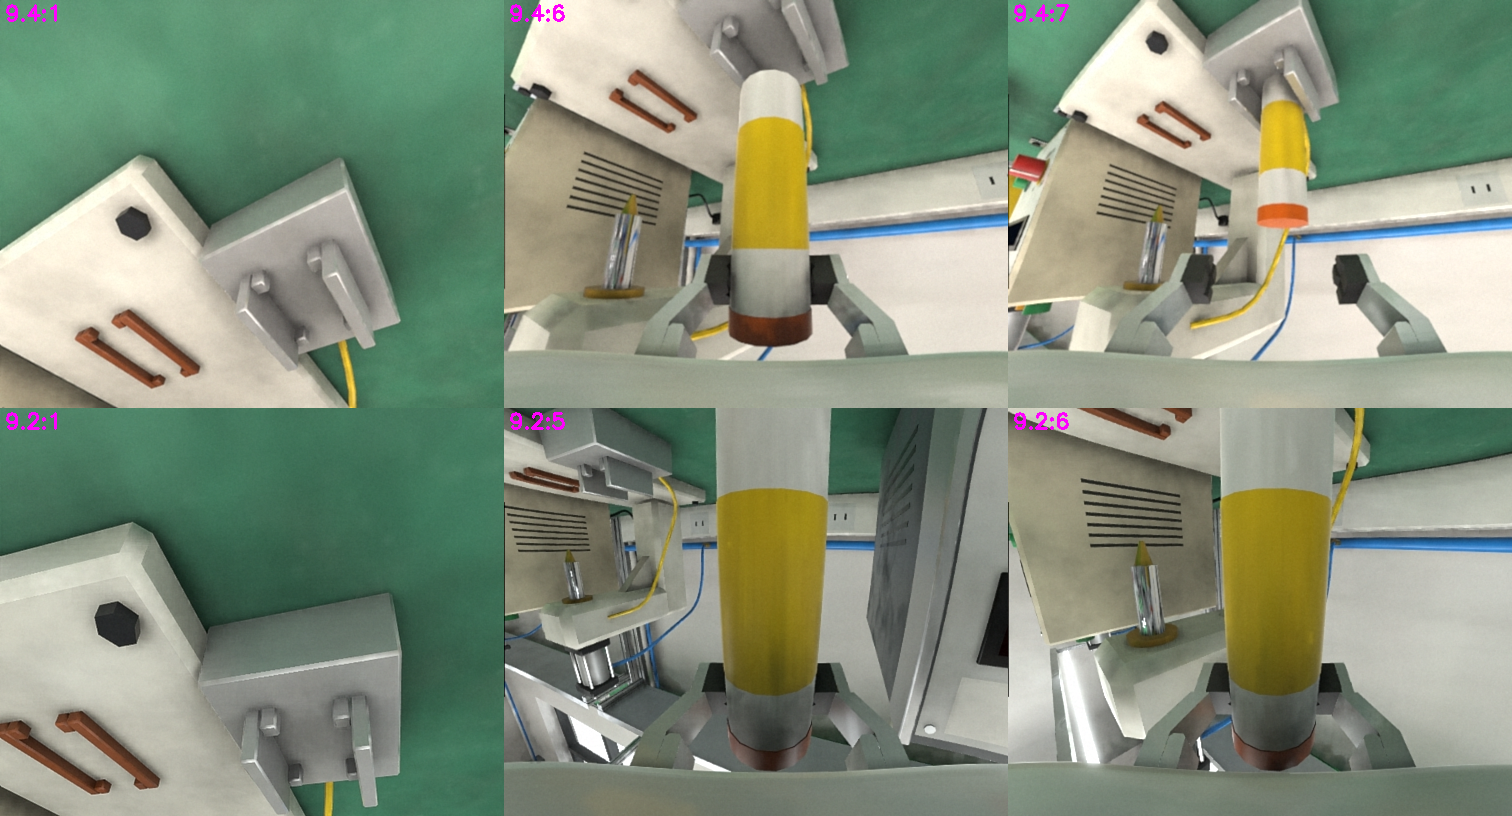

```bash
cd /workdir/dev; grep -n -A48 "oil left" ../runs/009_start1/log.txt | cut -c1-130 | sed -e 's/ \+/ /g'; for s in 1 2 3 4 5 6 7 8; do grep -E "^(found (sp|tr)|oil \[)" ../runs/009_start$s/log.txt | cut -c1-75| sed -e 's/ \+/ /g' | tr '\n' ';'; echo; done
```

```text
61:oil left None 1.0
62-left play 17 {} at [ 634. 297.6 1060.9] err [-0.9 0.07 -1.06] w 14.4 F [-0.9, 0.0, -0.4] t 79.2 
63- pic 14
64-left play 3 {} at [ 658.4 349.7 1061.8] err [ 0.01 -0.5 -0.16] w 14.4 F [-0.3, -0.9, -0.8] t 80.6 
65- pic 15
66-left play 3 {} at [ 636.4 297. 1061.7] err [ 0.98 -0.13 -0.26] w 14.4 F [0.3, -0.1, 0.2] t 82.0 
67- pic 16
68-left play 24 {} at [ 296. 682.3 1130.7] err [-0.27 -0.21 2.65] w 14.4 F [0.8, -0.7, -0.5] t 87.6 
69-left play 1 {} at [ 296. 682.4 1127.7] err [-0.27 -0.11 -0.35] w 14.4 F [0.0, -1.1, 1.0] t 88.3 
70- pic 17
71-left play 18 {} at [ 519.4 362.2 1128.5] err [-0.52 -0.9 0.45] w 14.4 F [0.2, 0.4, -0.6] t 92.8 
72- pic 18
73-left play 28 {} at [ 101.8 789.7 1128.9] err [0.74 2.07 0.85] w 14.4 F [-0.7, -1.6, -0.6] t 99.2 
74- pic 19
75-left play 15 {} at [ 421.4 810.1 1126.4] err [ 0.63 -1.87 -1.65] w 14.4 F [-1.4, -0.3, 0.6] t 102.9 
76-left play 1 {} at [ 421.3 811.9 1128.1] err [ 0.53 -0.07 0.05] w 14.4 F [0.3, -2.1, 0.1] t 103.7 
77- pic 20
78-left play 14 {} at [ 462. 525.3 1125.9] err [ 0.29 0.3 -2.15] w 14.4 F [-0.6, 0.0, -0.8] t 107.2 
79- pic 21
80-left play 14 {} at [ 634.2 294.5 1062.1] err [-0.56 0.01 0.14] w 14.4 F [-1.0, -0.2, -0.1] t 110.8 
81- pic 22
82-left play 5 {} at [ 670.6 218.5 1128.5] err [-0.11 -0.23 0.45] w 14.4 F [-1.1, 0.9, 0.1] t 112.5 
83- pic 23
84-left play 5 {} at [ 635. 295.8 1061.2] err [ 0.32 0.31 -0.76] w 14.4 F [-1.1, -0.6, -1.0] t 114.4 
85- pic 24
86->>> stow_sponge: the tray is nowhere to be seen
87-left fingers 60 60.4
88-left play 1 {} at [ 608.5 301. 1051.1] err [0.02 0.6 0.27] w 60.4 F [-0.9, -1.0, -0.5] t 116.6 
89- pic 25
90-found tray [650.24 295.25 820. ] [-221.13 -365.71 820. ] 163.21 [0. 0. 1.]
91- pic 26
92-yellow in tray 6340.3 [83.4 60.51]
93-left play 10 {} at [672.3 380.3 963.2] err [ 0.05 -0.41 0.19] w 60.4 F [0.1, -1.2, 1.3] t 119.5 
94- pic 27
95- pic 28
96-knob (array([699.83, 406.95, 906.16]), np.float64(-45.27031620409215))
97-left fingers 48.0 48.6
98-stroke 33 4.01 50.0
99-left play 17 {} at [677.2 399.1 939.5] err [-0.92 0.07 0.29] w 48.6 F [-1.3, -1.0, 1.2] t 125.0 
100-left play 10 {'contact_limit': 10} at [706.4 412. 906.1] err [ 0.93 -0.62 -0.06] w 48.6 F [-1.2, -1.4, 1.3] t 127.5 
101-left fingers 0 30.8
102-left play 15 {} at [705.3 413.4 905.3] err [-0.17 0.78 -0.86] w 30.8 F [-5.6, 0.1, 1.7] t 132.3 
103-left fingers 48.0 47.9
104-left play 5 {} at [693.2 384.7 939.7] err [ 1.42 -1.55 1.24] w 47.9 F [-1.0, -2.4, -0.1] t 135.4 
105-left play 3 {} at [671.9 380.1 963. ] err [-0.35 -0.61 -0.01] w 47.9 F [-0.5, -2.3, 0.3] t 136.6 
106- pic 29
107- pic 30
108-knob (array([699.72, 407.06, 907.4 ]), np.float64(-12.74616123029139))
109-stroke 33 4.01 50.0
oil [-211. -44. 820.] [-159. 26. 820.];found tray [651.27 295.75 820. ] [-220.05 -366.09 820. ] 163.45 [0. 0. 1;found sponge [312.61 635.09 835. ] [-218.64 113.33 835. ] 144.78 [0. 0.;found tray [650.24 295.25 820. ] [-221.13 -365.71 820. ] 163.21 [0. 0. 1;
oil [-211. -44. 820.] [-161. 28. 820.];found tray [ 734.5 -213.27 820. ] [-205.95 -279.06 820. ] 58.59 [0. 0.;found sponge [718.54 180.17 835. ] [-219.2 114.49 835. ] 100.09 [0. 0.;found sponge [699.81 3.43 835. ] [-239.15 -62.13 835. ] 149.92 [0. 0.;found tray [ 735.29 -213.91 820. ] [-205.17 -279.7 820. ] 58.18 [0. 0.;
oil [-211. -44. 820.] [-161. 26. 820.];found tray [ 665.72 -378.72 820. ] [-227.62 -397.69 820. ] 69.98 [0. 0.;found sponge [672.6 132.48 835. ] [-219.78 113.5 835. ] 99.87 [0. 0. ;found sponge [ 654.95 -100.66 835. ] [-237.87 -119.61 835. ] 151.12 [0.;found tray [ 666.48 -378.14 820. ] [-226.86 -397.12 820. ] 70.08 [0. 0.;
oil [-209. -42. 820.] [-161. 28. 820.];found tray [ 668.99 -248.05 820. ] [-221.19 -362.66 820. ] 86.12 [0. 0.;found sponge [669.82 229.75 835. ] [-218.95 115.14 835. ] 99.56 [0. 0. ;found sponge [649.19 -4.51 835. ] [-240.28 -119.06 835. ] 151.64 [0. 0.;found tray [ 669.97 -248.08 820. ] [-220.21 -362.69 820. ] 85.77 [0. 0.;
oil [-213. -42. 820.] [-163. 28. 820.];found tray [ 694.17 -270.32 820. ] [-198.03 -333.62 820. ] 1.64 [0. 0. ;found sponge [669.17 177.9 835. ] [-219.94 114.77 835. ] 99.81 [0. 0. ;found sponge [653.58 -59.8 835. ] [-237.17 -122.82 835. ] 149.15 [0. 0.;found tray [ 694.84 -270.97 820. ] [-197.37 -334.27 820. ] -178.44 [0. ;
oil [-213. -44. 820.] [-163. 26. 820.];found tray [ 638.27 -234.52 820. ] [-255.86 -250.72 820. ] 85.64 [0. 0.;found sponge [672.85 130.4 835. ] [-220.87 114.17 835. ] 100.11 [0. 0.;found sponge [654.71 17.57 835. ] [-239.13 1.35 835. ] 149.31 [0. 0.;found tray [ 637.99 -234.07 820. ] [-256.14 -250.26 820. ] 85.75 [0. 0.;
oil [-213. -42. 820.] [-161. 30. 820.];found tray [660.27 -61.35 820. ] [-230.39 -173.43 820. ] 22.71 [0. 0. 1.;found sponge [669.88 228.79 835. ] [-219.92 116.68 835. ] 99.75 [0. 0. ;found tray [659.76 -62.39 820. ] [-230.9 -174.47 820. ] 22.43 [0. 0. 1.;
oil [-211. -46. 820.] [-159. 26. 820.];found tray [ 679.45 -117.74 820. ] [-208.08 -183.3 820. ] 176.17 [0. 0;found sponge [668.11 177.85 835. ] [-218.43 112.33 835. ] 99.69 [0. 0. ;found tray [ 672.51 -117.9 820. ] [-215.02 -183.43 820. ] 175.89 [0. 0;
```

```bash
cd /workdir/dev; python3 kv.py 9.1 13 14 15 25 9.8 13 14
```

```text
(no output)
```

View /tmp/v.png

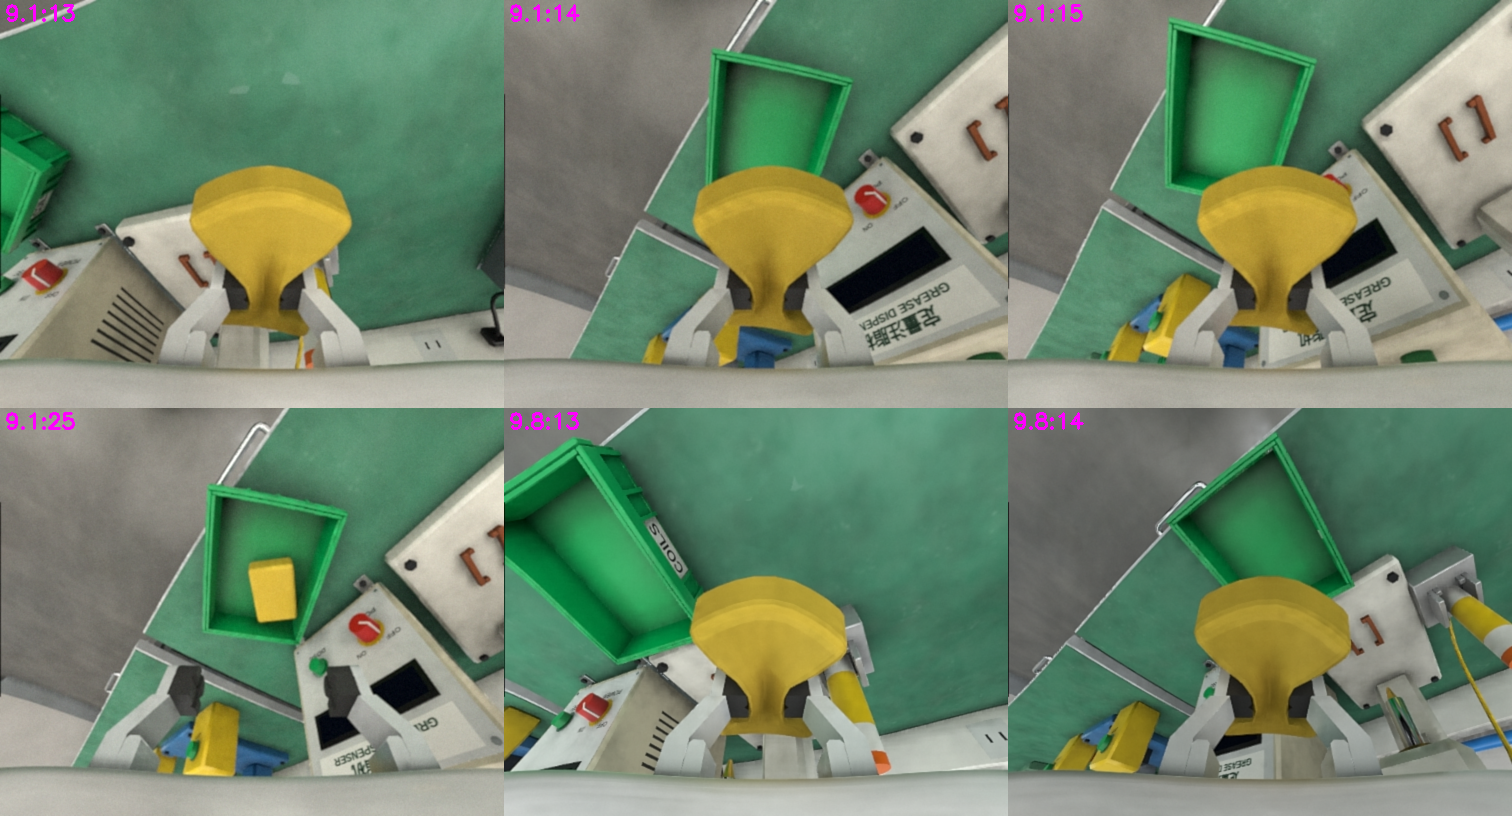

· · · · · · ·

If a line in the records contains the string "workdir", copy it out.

cd /workdir/dev; grep -n -A48 "oil left" ../runs/009_start1/log.txt | cut -c1-130 | sed -e 's/ \+/ /g'; for s in 1 2 3 4 5 6 7 8; do grep -E "^(found (sp|tr)|oil \[)" ../runs/009_start$s/log.txt | cut -c1-75| sed -e 's/ \+/ /g' | tr '\n' ';'; echo; done
cd /workdir/dev; python3 kv.py 9.1 13 14 15 25 9.8 13 14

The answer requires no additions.